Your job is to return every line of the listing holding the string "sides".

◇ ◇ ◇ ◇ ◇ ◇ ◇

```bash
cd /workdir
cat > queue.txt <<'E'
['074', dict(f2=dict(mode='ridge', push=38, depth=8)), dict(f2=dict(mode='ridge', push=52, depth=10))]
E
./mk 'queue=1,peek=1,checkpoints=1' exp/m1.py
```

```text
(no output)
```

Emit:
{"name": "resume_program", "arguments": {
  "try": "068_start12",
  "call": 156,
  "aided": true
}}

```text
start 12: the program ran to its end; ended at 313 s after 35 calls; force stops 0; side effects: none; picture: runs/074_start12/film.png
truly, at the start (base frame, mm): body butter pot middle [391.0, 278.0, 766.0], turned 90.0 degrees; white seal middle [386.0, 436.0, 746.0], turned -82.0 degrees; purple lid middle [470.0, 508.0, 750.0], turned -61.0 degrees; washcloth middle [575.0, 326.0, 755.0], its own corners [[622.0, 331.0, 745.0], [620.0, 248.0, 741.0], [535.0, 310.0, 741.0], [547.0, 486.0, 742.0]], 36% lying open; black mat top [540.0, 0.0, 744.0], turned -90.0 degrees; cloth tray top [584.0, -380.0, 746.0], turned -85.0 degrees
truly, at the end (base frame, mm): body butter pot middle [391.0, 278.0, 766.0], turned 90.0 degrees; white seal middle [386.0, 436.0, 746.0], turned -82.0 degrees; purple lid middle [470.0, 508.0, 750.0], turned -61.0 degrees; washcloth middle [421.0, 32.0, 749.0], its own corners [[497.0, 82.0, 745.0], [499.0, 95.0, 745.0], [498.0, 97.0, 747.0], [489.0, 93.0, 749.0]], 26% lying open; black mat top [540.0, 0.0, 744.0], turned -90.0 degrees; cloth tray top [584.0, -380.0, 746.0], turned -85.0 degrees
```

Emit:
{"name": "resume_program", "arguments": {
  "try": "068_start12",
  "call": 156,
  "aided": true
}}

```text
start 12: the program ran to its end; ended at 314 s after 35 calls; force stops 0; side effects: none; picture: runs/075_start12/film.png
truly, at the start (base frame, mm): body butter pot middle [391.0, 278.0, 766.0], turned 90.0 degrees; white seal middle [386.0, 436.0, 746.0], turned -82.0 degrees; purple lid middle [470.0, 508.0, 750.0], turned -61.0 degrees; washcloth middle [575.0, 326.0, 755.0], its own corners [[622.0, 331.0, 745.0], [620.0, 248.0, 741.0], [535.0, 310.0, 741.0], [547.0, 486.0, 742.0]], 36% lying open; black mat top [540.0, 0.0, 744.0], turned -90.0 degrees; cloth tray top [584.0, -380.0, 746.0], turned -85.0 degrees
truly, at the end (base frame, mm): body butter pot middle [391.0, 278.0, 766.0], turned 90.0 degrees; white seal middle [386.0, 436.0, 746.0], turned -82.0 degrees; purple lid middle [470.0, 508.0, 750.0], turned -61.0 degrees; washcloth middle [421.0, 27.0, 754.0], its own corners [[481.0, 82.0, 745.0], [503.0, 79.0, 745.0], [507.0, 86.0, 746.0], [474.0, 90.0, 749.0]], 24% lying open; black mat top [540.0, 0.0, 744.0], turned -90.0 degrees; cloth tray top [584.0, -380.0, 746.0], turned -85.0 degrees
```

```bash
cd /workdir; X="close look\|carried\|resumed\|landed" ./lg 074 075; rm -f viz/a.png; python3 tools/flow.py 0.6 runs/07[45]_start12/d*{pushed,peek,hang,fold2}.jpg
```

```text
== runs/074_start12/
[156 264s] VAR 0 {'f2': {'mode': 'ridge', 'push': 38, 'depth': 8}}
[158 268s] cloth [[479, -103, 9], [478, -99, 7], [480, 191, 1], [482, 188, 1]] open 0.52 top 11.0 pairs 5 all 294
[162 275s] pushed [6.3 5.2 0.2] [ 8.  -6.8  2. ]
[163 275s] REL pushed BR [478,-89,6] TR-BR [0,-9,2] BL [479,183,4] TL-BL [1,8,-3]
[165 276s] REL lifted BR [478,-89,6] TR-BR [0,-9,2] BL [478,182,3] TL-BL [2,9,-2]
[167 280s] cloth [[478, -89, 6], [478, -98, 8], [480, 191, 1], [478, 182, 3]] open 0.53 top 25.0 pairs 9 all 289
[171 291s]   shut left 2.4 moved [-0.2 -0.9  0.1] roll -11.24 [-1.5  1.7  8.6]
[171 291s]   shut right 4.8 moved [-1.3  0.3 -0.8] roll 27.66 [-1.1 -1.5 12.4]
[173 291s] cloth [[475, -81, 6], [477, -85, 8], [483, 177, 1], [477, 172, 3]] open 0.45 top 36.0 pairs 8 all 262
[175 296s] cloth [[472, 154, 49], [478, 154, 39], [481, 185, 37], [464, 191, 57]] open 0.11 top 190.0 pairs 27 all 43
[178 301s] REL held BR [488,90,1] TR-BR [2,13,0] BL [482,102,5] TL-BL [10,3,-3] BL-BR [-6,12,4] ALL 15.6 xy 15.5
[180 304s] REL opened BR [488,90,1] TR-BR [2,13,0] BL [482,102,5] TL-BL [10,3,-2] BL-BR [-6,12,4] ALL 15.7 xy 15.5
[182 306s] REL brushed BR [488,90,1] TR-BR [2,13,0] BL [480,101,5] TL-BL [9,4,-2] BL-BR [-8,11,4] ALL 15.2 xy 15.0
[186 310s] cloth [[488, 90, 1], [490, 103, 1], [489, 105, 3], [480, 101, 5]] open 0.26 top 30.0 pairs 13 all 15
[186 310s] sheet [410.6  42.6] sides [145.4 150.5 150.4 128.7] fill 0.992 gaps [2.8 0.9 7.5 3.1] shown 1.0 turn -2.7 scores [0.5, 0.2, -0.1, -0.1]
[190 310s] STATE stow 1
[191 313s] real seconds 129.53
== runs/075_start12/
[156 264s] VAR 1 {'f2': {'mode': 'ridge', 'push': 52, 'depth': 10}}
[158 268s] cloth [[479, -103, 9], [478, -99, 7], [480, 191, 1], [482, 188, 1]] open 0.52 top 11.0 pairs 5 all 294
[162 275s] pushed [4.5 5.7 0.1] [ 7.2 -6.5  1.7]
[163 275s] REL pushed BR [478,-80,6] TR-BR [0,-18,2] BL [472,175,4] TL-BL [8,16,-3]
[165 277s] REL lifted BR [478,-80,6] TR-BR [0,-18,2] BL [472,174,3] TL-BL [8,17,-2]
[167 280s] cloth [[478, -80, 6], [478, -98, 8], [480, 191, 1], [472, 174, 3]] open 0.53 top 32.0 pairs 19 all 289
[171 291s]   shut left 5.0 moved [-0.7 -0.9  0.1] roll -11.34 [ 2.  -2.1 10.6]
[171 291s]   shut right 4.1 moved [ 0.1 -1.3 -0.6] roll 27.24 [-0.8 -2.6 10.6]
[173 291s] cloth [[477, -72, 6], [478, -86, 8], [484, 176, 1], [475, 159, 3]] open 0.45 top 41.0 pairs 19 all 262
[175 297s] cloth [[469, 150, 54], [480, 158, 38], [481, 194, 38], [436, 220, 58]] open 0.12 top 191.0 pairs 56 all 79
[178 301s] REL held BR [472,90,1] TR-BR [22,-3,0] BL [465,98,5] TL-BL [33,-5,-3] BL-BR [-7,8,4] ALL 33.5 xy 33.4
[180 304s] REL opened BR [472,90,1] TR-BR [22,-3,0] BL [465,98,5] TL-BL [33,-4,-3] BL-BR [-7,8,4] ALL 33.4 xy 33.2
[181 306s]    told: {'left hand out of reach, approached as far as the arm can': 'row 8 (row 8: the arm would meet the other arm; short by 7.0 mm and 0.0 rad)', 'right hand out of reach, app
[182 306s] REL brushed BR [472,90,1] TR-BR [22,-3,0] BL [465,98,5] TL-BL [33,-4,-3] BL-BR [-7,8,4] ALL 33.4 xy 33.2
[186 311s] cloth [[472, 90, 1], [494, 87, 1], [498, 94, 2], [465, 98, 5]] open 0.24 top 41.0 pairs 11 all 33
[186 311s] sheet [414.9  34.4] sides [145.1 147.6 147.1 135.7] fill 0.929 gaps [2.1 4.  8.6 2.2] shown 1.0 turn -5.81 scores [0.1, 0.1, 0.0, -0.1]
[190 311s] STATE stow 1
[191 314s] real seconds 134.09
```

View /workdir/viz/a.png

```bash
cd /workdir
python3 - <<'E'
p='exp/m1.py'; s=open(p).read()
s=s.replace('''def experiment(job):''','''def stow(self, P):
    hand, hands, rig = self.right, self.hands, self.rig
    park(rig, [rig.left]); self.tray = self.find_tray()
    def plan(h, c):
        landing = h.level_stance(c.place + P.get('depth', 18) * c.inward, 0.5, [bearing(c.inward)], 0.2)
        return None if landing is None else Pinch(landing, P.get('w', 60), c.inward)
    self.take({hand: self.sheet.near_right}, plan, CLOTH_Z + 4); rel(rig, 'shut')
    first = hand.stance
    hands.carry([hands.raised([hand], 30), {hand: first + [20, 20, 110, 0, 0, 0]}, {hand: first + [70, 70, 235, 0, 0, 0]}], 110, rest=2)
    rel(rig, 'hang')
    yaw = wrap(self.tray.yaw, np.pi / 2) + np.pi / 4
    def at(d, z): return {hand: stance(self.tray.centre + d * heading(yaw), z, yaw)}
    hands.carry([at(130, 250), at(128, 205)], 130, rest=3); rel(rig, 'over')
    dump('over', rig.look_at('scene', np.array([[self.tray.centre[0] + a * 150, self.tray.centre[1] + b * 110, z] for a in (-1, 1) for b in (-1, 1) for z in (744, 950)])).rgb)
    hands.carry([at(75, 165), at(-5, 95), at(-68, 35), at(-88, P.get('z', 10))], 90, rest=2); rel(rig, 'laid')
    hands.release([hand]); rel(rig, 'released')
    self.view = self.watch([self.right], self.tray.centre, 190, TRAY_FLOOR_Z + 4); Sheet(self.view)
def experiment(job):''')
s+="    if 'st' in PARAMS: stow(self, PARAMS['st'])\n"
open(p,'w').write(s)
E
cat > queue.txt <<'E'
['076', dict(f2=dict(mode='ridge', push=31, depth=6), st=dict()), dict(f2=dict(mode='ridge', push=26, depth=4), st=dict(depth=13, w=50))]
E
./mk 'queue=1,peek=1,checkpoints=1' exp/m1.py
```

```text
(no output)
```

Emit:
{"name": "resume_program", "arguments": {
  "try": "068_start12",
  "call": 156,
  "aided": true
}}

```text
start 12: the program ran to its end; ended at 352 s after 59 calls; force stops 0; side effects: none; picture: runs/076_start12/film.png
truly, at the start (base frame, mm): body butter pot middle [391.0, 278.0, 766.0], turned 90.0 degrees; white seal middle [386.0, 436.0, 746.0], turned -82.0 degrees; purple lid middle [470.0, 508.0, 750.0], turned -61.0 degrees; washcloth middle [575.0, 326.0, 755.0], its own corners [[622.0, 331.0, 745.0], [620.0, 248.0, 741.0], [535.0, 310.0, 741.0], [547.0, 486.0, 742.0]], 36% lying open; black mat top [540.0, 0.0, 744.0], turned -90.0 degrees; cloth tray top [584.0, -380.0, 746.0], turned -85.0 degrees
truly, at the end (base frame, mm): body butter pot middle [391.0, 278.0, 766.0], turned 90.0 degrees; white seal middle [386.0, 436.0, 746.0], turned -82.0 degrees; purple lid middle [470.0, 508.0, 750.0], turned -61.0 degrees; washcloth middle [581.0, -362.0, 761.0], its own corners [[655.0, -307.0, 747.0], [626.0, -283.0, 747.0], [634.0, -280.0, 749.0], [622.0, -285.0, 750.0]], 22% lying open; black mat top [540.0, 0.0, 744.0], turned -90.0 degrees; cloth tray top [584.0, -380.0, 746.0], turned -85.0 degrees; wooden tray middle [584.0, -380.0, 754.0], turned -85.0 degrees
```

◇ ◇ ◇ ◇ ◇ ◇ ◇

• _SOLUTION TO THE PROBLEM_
[186 310s] sheet [410.6  42.6] sides [145.4 150.5 150.4 128.7] fill 0.992 gaps [2.8 0.9 7.5 3.1] shown 1.0 turn -2.7 scores [0.5, 0.2, -0.1, -0.1]
[186 311s] sheet [414.9  34.4] sides [145.1 147.6 147.1 135.7] fill 0.929 gaps [2.1 4.  8.6 2.2] shown 1.0 turn -5.81 scores [0.1, 0.1, 0.0, -0.1]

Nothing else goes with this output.